In the October 27, 2006 Federal Register (71 FR 62923), SSA issued
a final rule establishing regulations governing the determination of
income-related monthly adjustment amounts. This final rule explains:
(1) The statutory requirement to implement an income-related adjustment
to the Part B premium subsidy; (2) the information that would be used
to determine whether a beneficiary must pay an income-related monthly
adjusted amount and the amount of any adjustment; (3) when SSA will
consider a major life-changing event that results in a significant
reduction in a beneficiary's modified adjusted gross income; and (4)

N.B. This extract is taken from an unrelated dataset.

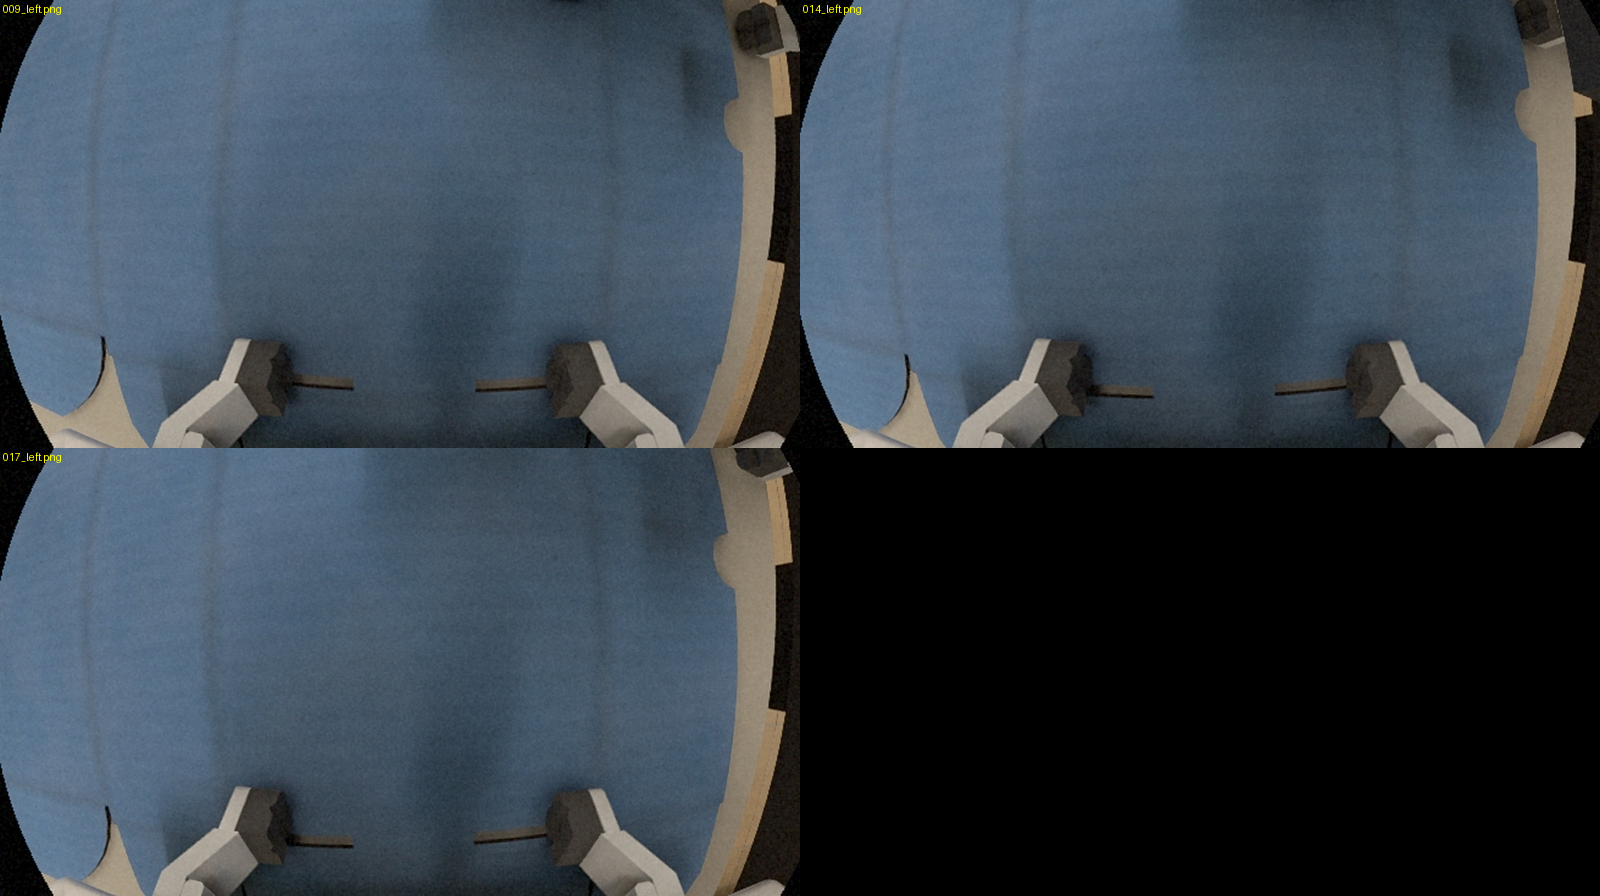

how a beneficiary can appeal SSA's determination about the
beneficiary's income-related monthly adjustment amount. For a more
detailed discussion see SSA's October 27, 2006 final rule (71 FR
62923).
II. Provisions of the Proposed Regulation and Analysis of and Responses
to Public Comments
We received four timely public comments in response to the Special
Enrollment Period and Medicare Premium Changes proposed rule published
in the September 28, 2007 Federal Register. In this section of the
final rule, we address all comments received regarding the provisions
of our proposed rule.
We proposed to add a new Sec. 406.25, which would allow certain
individuals who are sponsored by prescribed organizations as volunteers
outside of the United States and have health care insurance to qualify
for a SEP for premium hospital insurance (Part A). We recognize that
section 5115 of the DRA, in amending section 1839(b) of the Act,
explicitly provides only for a SEP for Part B, which we have provided
for in new Sec. 407.21. However, since section 1818(c) of the Act
applies all of the provisions of section 1837 of the Act (except
subsection (f) thereof) to persons authorized to enroll under section
1818 of the Act, we believe that the SEP provided in section 5115 of
the DRA also applies to enrollment in premium Part A.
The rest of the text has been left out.